China mengoperasikan tiga kapal induk aktif, yakni Liaoning, Shandong, serta Fujian yang terbaru.

3. India

Jumlah kapal induk aktif: 2

Mengutip warsearcher.com, India saat ini mengoperasikan dua kapal induk, yakni INS Vikramaditya buatan Rusia dan INS Vikrant buatan dalam negeri.

Keduanya menggunakan landasan luncur (STOBAR) untuk meluncurkan pesawat seperti MiG-29K dan LCA Tejas.

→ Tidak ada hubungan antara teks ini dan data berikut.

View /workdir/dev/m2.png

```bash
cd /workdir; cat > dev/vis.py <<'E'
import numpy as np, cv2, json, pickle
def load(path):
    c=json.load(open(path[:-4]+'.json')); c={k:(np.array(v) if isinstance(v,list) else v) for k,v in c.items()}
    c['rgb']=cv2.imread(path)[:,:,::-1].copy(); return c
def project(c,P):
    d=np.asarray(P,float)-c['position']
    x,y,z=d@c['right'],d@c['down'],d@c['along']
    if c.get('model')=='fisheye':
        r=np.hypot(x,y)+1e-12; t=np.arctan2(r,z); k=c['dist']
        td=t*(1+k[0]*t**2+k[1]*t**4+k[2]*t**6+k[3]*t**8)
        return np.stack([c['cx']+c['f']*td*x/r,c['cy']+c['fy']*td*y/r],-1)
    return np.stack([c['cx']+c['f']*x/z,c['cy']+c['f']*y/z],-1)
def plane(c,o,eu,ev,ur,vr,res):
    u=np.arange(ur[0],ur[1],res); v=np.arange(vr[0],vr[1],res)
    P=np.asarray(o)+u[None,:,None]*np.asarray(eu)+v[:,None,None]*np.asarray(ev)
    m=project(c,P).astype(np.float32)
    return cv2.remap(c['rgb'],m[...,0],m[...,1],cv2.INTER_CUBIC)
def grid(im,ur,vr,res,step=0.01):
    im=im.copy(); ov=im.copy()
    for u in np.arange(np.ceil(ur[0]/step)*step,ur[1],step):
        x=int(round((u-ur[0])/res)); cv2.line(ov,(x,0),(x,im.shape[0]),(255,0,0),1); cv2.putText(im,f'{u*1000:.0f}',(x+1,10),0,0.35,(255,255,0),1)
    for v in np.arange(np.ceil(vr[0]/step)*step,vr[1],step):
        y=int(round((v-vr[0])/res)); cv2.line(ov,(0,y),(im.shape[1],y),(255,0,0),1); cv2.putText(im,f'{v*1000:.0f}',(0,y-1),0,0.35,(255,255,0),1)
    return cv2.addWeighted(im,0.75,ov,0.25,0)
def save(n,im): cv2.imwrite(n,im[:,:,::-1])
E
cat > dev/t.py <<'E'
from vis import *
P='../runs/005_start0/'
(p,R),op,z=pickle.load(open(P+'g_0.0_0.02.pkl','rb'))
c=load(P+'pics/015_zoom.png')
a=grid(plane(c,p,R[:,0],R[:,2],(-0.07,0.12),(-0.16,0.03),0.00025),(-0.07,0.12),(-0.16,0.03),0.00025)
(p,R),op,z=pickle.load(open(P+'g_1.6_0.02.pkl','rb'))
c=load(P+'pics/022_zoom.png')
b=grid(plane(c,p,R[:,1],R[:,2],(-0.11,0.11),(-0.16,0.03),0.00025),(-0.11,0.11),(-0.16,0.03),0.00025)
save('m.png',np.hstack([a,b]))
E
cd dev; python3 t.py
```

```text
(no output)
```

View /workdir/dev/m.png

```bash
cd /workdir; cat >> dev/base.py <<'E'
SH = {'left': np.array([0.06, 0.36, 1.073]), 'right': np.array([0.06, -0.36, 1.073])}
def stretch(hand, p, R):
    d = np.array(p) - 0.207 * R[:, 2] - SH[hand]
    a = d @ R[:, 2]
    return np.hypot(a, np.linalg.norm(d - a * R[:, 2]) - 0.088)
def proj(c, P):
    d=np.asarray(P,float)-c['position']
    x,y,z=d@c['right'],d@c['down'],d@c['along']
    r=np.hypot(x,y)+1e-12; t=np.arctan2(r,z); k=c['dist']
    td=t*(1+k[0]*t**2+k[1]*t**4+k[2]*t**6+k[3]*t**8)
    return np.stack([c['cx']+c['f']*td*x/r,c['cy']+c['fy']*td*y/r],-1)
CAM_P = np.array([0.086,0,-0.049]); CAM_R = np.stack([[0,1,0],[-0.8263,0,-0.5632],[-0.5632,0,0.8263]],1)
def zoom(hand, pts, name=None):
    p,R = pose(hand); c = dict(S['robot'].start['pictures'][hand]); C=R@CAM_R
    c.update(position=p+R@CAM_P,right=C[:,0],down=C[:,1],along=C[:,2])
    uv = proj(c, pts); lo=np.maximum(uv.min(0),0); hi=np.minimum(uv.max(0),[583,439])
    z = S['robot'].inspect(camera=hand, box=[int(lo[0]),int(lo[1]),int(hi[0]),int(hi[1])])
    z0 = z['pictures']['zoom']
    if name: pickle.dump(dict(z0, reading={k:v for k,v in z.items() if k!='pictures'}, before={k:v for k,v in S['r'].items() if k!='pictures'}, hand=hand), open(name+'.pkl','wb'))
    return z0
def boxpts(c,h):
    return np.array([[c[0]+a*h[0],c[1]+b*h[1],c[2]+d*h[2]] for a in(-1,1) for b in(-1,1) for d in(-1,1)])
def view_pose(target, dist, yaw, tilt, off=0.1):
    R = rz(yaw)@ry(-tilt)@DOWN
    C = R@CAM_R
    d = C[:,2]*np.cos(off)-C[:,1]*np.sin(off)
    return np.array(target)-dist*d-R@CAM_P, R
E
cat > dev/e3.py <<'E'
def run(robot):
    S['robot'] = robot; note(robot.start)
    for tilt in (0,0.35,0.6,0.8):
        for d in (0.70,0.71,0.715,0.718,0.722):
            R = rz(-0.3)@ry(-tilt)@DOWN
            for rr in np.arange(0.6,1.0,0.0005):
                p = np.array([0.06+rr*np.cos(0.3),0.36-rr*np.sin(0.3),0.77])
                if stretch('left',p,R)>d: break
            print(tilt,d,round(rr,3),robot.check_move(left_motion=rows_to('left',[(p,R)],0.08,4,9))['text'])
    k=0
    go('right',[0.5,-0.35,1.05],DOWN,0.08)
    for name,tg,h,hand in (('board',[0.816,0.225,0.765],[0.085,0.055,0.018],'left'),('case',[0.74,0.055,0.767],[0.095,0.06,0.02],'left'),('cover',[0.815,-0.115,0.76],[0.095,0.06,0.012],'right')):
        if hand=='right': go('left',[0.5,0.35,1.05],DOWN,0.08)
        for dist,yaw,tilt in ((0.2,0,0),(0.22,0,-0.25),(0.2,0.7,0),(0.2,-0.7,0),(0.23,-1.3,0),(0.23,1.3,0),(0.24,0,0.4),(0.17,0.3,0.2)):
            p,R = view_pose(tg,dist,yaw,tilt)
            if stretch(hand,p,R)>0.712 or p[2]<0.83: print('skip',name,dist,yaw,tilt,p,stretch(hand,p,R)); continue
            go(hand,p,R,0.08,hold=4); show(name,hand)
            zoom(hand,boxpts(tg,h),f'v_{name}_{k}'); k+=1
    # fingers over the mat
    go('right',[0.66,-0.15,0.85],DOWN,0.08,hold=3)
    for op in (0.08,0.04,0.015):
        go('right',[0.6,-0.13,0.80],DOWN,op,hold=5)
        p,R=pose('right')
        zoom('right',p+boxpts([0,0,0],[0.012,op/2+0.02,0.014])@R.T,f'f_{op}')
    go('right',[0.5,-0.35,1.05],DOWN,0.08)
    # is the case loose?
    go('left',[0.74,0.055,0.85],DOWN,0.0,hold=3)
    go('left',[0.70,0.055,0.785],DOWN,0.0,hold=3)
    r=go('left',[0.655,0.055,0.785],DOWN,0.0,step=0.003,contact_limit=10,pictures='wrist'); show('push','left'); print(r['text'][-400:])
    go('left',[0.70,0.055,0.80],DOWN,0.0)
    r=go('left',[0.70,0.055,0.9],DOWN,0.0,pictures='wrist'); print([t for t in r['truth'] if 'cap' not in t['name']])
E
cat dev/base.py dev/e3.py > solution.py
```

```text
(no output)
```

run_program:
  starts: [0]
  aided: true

India juga berencana membangun kapal induk ketiga yang lebih besar dan bertenaga nuklir, INS Vishal, yang akan dilengkapi ketapel (CATOBAR).

4. Inggris

Jumlah kapal induk aktif: 2

Inggris memiliki dua kapal induk dari kelas Queen Elizabeth, yakni HMS Queen Elizabeth dan HMS Prince of Wales.

5. Italia

Jumlah kapal induk aktif: 2

Mengutip Forbes, Italia mengoperasikan dua kapal induk utama, yaitu ITS Cavour dan kapal yang lebih kecil, ITS Giuseppe Garibaldi.

Italia juga memiliki kapal serbu amfibi besar baru, ITS Trieste, yang berfungsi serupa sebagai kapal induk untuk jet F-35B, sehingga memperkuat kemampuan udara maritimnya.

6. Prancis

Jumlah kapal induk aktif: 1

Prancis mengoperasikan satu kapal induk bertenaga nuklir, Charles de Gaulle (R91), yang merupakan kapal utama Angkatan Laut Prancis dan satu-satunya kapal induk nuklir non-AS.

Prancis juga tengah mengembangkan kapal induk nuklir baru yang lebih besar, PANG (Porte-Avions de Nouvelle Génération), yang diperkirakan mulai beroperasi sekitar 2038.

7. Rusia

Jumlah kapal induk aktif: 1

Rusia hanya memiliki satu kapal induk, Admiral Kuznetsov.

Namun, pada akhir 2025 kapal ini dilaporkan akan dinonaktifkan akibat kerusakan parah, insiden kebakaran, serta biaya perbaikan yang sangat mahal.